Good Ol’ Amazake Shop Warms Hearts of Tokyoites; Healthy Drink Can Be Enjoyed Cold or Hot

The Yomiuri Shimbun
The interior of Amanoya in Chiyoda Ward, Tokyo, is adorned with vintage posters, miniature cars and other articles reminiscent of the Showa era (1926-89).
The Yomiuri Shimbun
Amanoya is located next to the torii gate of Kanda Myojin shrine.

To get to a quaint amazake sweet sake shop, walk across Hijiribashi bridge from Tokyo’s JR Ochanomizu Station. Continue along National Highway Route 17, and with the Yushima Seido hall to your right, you’ll see a torii gate leading to Kanda Myojin shrine. Next to the torii gate is Amanoya, an established amazake shop that has been selling and serving the drink since 1846.

Amanoya’s original building burned down during World War II and was reconstructed after the war. The shop sells various fermented foods, including natto made with large soybeans and miso. At their cafe, they also serve amazake and traditional Japanese desserts, such as kuzumochi kudzu starch cakes and anmitsu, whose main ingredients include fruits, sweet red bean paste and agar jelly.

The Yomiuri Shimbun
Hot amazake is served with takuan pickles, which go well with the drink.

Upon stepping inside the cafe, you will see that it is crammed with vintage posters, miniature trains and teacups, making you feel like you have been transported back to the Showa era (1926-89). These items were collected for fun by the fifth-generation master, Yaichi Amano, and his son, Hiromitsu Amano, the sixth-generation master.

The amazake is made solely of rice and rice malt and it can be enjoyed both cold and hot. Cold amazake is refreshing, while hot amazake has a mild taste and warms you from within. Although they are the same drinks, they have completely different impressions.

“It takes roughly four to five days from making rice malt to selling amazake as a finished product,” said Fumiko Amano, the 77-year-old okami female manager.

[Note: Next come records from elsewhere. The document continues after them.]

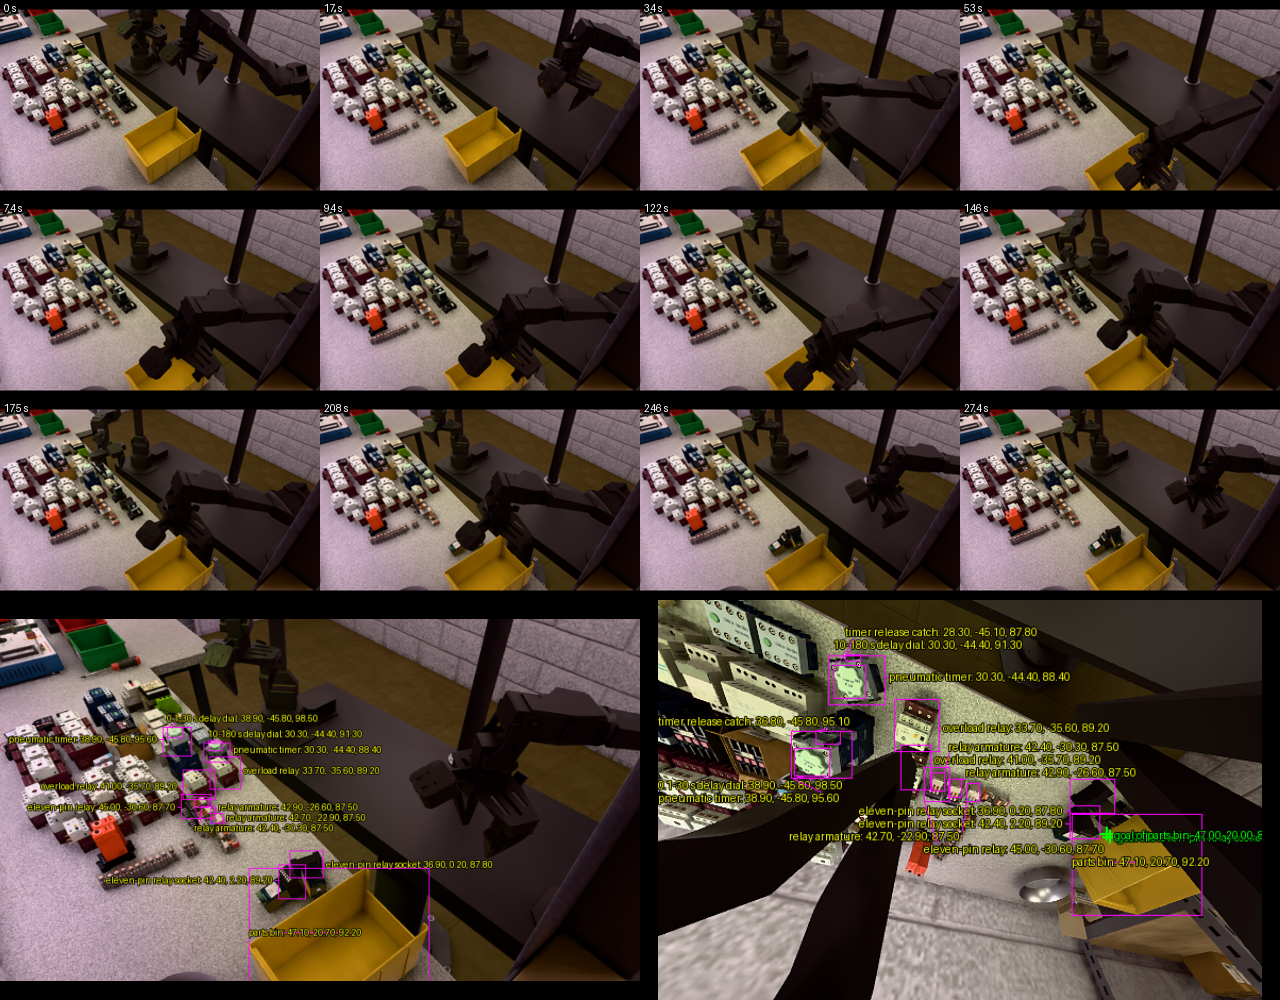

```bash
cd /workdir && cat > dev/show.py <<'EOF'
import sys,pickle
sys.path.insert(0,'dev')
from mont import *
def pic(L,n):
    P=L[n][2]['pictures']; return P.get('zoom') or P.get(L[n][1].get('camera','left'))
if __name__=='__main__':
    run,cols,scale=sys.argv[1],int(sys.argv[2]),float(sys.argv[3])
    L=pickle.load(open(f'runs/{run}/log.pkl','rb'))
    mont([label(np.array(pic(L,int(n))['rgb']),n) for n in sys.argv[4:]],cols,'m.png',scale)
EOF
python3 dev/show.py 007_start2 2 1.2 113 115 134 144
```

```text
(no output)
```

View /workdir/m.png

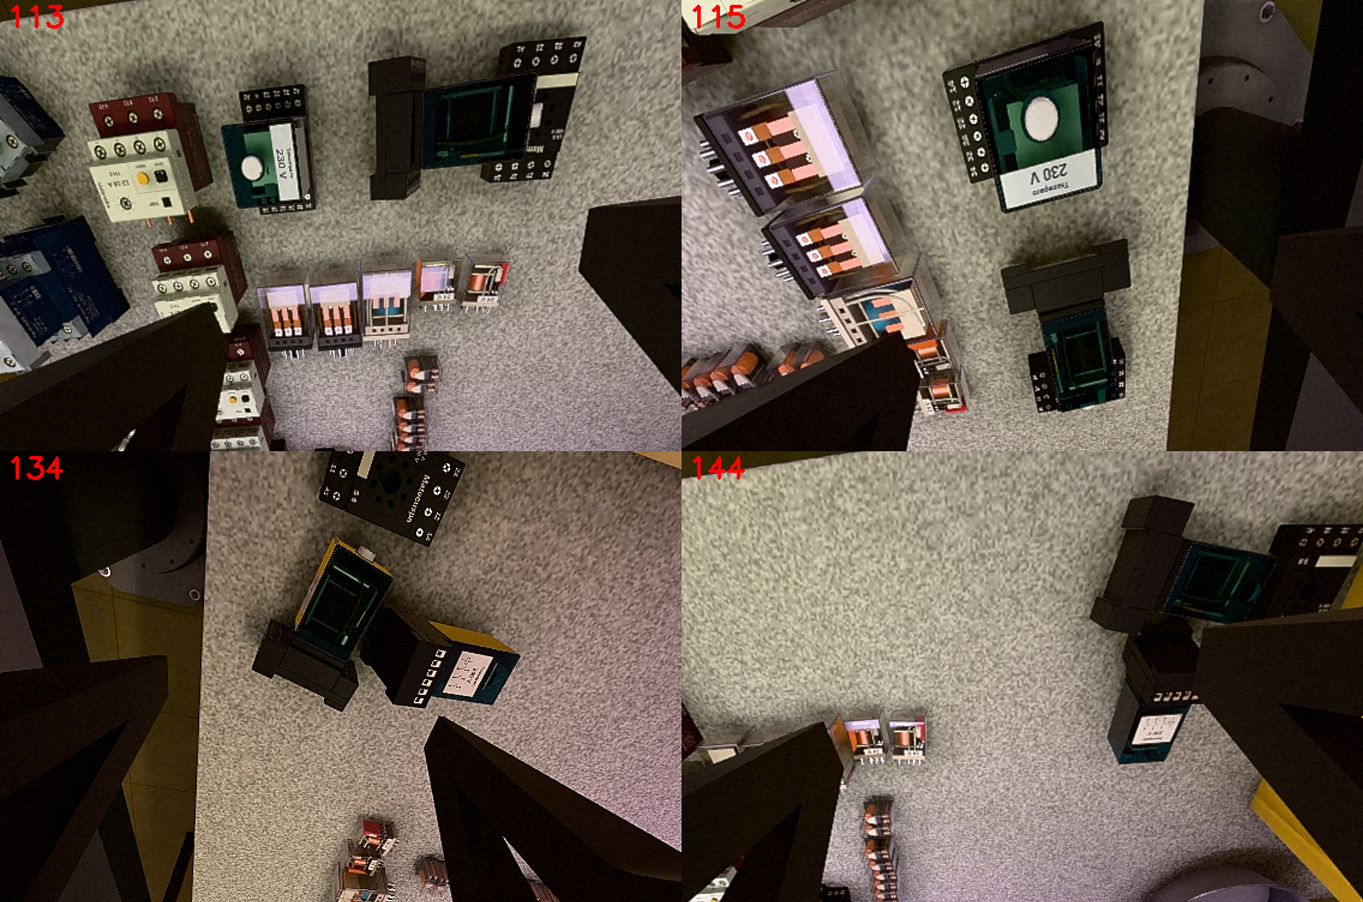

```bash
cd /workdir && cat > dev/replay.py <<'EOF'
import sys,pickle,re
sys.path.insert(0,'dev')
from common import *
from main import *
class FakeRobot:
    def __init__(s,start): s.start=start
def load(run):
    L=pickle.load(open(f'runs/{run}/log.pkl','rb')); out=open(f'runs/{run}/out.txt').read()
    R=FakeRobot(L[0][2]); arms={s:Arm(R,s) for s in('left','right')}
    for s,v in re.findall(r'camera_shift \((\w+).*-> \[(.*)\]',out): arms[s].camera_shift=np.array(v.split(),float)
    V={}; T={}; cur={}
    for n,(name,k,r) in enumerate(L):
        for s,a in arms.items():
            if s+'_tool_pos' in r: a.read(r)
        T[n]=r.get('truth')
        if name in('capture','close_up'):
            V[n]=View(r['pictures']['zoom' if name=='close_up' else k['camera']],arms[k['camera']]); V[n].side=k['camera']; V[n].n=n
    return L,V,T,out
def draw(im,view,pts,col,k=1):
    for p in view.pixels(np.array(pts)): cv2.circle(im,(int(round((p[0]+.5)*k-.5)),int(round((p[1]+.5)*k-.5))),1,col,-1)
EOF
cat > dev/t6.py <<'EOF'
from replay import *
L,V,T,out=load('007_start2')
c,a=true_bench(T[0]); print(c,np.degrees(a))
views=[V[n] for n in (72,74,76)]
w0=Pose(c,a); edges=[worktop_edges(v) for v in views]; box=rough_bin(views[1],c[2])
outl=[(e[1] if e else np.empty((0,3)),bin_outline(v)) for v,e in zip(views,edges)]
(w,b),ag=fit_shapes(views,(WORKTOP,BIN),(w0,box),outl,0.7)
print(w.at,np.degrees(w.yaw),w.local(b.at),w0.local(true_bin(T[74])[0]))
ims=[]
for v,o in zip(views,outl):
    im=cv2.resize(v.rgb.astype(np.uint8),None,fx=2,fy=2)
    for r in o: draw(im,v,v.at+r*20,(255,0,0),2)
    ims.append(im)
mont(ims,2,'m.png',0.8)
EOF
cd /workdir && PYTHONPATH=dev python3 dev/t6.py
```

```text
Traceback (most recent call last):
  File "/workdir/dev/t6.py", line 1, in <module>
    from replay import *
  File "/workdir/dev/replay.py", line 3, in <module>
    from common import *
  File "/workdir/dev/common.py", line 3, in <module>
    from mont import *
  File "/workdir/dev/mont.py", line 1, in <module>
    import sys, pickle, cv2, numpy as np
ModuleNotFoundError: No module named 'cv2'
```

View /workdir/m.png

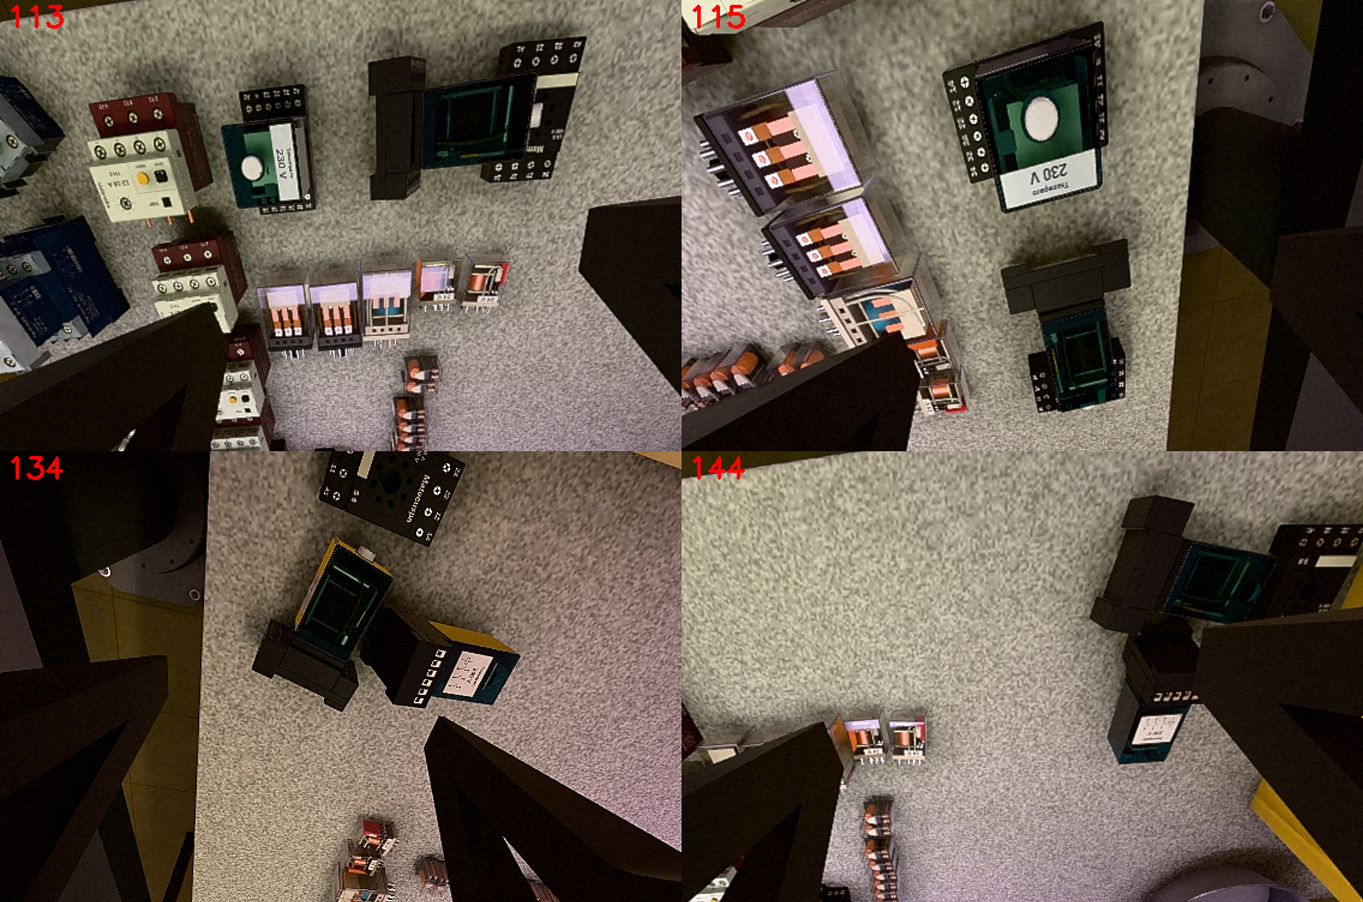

The cafe serves amazake with slices of takuan pickled daikon radish. Their salty taste provides a nice break from the sweetness of the drink. Shaved ice made of amazake is popular in summer, Amano added.

The Yomiuri Shimbun
Daisuke Amano is seen in Amanoya’s basement six meters below ground.

The shop has a brick-lined basement called a muro located six meters beneath it where rice malt is made. According to 44-year-old Daisuke Amano, the seventh-generation master of Amanoya, the original basement was renovated during the Meiji era (1868-1912) to become what it is today. A look at the basement’s floor plan at the time shows that it was large and extended as far as the road approaching Kanda Myojin shrine. Due to development in the neighborhood, the basement was mostly demolished or filled in during the 1990s. Yet Amanoya continues to make rice malt in what remains of its basement.

Amazake is sometimes dubbed “drinkable IV” because it is believed to be high in nutrients. A nearby hospital uses Amanoya’s amazake in its meals. The cold winter weather will soon become more severe. It will be nice to stay healthy by drinking amazake, which will warm our bodies and hearts.

***

Amanoya


Address: 2-18-15 Soto-Kanda, Chiyoda Ward, Tokyo

Access: Five-minute walk from JR Ochanomizu Station or Shin-Ochanomizu Station on the Chiyoda Line

Hours: 10 a.m. to 5 p.m. (The cafe closes at 4 p.m.) Closed on Tuesdays.